A third and smaller group of middle-aged women (several of whom have sons of draft age) hopes to begin a program of "draft education" aimed at high school students in the City. Members of the draft education group say they will not advocate resistance, but will merely provide information on alternatives to the draft, including conscientious objection.
CNCV's new activities clearly represent a break with the group's past method. Since its inception last spring, CNCV has had only one major activity at a time. First, it petitioned Rep. Thomas P. O'Neill Jr. (D.-Mass.) to come to Cambridge for hearings on the war; next, it held the Cambridge Peace Fair; and then it waged the long referendum battle. Now, CNCV is moving in several directions at once--an approach which creates both possibilities and potential problems.

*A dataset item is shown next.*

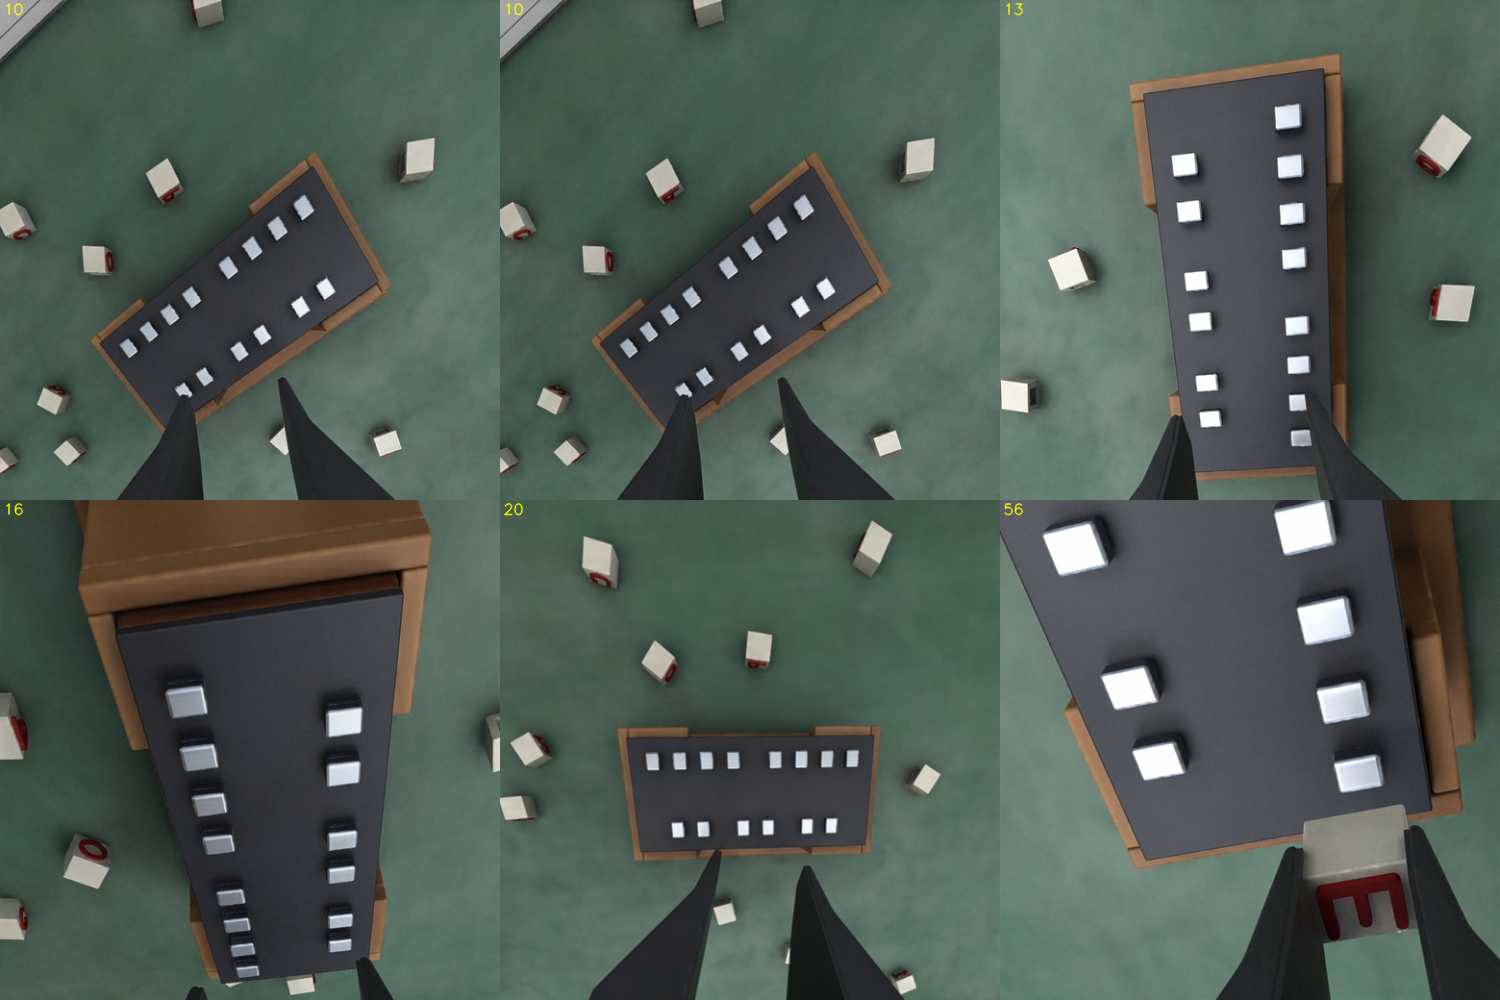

Some members of CNCV feel the new approach will create a coalition that represents various shades of anti-war sentiment. Multiple approaches to anti-war work could bring both SDS members and middle-aged matrons into one organization with a capacity for large-scale action.
Other observers take a more dismal view. They feel that CNCV's one-project at a time approach has helped hold the organization together. As McCarthy supporters and more radical community organizers go separate ways within the organization, conflicts of interest and/or allocation of resources might arise. These conflicts might ultimately split CNCV into quarreling factions reminiscent of last summer's National Conference of New Politics.
"Cambridge's "referendum on the war" has come and gone. The organization which fostered it remains, but the coming months may provide a severe test of its staying power.